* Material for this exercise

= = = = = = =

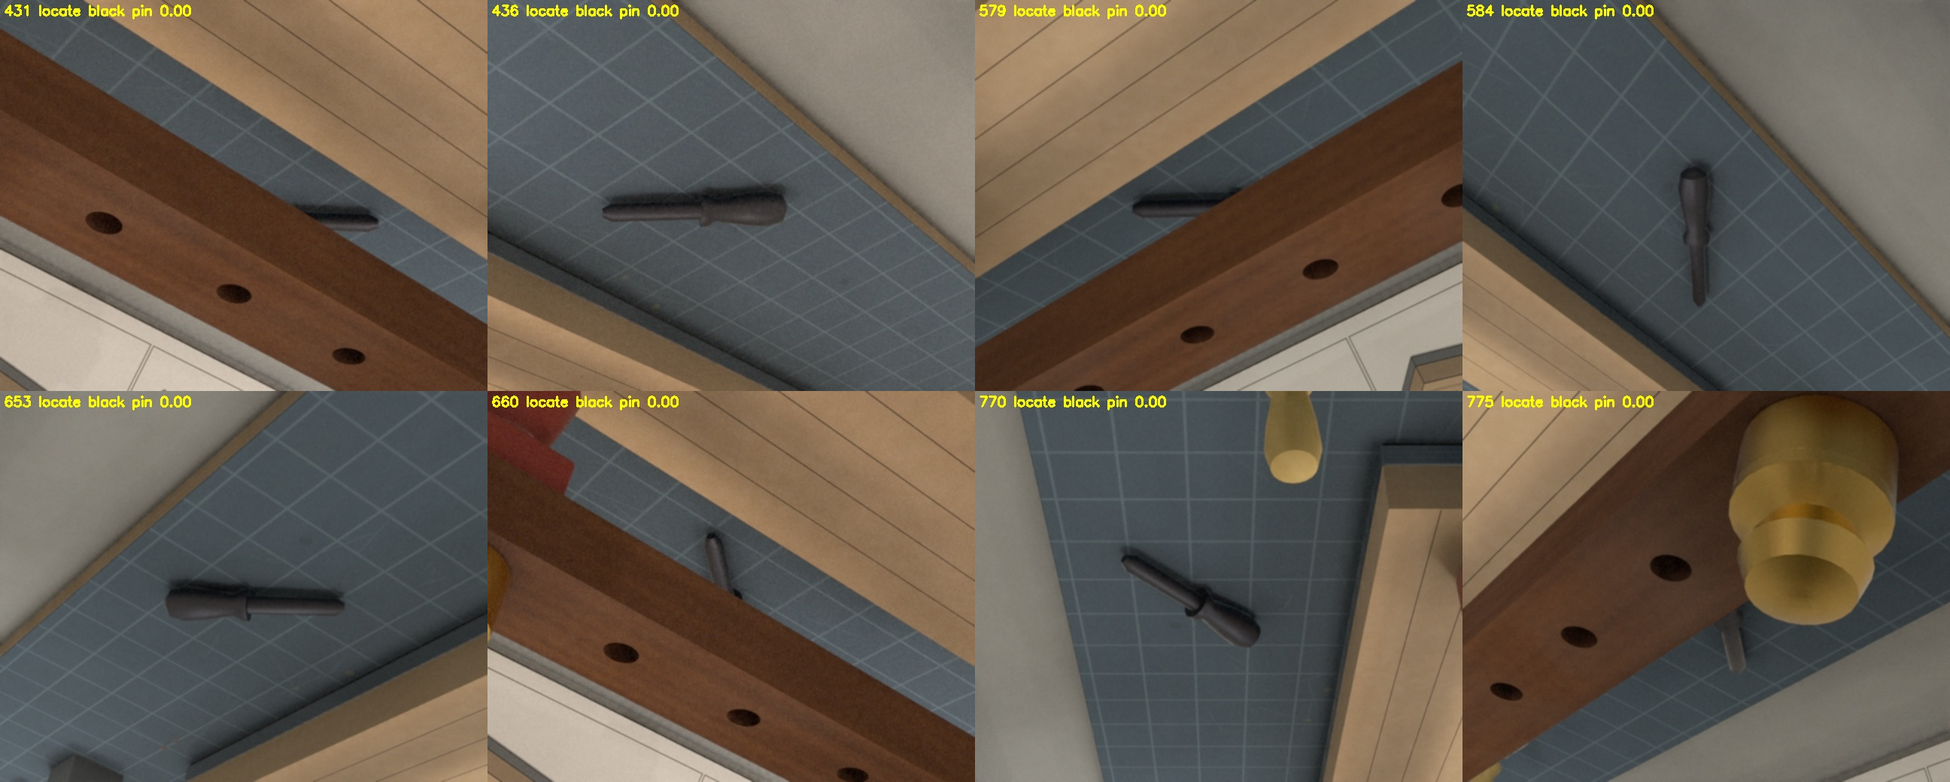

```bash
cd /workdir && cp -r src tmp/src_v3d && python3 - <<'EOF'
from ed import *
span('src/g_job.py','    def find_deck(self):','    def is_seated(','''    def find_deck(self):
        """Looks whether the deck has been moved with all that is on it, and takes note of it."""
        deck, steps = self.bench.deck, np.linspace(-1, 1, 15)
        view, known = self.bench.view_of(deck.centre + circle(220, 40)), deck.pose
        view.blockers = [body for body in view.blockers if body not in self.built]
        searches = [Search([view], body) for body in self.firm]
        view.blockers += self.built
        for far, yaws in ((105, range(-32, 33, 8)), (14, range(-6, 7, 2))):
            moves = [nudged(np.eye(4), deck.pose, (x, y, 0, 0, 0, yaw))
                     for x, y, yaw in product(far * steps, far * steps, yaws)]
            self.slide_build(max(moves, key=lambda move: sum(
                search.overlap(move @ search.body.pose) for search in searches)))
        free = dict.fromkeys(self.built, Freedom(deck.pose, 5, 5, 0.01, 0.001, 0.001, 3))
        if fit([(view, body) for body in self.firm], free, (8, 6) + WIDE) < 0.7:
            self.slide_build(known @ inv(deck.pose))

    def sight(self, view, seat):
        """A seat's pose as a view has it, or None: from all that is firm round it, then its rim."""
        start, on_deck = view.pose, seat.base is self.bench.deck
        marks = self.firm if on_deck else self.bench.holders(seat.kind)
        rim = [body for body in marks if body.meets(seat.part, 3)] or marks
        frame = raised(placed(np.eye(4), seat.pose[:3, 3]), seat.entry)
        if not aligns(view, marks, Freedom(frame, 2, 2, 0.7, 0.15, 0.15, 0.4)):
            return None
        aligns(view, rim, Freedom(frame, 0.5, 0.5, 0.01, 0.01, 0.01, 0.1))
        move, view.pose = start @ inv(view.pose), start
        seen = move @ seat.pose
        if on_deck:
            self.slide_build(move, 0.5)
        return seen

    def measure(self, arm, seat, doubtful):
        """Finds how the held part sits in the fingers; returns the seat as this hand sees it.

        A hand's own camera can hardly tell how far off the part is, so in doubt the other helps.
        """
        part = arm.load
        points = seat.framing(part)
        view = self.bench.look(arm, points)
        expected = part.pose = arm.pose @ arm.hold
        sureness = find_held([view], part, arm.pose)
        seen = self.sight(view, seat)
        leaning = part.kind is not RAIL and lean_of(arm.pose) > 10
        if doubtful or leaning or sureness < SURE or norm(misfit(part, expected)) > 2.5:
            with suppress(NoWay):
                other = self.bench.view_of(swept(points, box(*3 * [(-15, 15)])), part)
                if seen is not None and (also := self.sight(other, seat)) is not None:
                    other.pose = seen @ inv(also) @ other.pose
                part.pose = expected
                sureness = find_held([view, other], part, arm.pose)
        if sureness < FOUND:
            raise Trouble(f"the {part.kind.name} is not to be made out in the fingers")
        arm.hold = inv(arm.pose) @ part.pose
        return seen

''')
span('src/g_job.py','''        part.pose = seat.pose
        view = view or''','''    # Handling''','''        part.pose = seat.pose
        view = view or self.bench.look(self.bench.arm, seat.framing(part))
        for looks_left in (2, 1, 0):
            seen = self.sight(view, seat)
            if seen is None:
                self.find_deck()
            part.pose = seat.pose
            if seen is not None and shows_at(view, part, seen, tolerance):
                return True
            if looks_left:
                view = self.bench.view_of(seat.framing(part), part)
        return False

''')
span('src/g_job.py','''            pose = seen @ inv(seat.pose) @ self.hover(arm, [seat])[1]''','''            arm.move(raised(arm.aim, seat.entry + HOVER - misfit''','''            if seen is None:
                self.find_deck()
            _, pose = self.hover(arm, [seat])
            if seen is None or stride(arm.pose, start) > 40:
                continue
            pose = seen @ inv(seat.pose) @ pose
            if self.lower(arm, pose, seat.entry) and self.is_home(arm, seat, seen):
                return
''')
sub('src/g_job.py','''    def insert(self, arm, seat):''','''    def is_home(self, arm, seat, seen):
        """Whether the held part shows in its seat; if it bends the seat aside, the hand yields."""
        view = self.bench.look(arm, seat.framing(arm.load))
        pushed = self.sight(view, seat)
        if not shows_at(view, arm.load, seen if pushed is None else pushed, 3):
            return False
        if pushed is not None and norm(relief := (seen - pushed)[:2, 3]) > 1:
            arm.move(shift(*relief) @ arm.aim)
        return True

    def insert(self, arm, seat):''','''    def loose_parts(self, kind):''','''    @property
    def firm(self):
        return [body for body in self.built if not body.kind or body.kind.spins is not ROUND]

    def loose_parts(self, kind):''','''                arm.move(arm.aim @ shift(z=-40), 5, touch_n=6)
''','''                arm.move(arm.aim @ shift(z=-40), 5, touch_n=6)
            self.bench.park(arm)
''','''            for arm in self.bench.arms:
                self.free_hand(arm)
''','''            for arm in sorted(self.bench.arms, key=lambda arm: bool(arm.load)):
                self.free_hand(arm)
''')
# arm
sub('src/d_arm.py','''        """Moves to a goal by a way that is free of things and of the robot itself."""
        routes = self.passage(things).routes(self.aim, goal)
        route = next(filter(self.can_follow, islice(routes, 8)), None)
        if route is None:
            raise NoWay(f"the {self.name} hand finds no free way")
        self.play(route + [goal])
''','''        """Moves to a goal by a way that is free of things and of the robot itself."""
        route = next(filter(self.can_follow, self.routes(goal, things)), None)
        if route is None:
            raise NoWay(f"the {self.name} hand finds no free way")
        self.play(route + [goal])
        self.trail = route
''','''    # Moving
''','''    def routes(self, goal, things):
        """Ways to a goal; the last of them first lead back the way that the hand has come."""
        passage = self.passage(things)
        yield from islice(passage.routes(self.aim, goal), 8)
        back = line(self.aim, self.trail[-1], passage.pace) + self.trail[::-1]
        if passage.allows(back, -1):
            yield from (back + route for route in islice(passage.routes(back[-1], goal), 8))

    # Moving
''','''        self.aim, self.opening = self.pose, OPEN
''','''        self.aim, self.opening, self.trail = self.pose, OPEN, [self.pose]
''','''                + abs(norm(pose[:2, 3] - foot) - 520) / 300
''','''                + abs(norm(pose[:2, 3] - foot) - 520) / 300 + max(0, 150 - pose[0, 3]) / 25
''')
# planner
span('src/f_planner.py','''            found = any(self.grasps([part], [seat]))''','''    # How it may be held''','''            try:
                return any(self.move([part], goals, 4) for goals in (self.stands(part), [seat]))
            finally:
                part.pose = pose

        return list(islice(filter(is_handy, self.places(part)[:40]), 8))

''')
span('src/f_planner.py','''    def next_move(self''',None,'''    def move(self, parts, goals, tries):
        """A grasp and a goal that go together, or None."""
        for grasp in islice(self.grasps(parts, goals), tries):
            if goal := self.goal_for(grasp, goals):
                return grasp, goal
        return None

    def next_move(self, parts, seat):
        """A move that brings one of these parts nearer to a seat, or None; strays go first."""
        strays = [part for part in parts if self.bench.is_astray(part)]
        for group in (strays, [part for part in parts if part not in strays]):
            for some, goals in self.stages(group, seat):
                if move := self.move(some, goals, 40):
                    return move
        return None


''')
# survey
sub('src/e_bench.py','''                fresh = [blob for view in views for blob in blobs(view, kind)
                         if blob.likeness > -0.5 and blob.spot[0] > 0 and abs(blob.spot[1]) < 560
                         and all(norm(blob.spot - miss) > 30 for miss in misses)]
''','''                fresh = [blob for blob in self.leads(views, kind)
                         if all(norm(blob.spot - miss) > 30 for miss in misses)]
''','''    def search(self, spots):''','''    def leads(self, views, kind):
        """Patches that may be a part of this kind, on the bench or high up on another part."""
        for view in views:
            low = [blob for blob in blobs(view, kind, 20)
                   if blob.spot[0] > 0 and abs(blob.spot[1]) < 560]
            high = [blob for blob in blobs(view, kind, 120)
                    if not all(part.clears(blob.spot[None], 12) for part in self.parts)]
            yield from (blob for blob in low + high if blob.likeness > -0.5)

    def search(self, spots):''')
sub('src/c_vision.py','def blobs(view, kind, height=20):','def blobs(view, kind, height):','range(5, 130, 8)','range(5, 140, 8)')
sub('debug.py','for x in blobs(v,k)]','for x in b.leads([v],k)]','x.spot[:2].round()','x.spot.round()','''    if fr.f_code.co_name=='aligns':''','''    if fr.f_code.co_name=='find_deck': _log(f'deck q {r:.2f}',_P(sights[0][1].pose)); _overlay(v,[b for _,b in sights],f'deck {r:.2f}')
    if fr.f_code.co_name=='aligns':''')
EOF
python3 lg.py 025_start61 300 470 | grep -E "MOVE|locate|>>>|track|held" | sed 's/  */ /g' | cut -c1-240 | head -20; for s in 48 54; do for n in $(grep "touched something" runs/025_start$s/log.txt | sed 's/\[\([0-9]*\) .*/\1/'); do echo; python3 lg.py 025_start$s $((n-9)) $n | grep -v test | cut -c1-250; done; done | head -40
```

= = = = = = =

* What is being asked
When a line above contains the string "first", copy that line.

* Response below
        """Ways to a goal; the last of them first lead back the way that the hand has come."""
        """A move that brings one of these parts nearer to a seat, or None; strays go first."""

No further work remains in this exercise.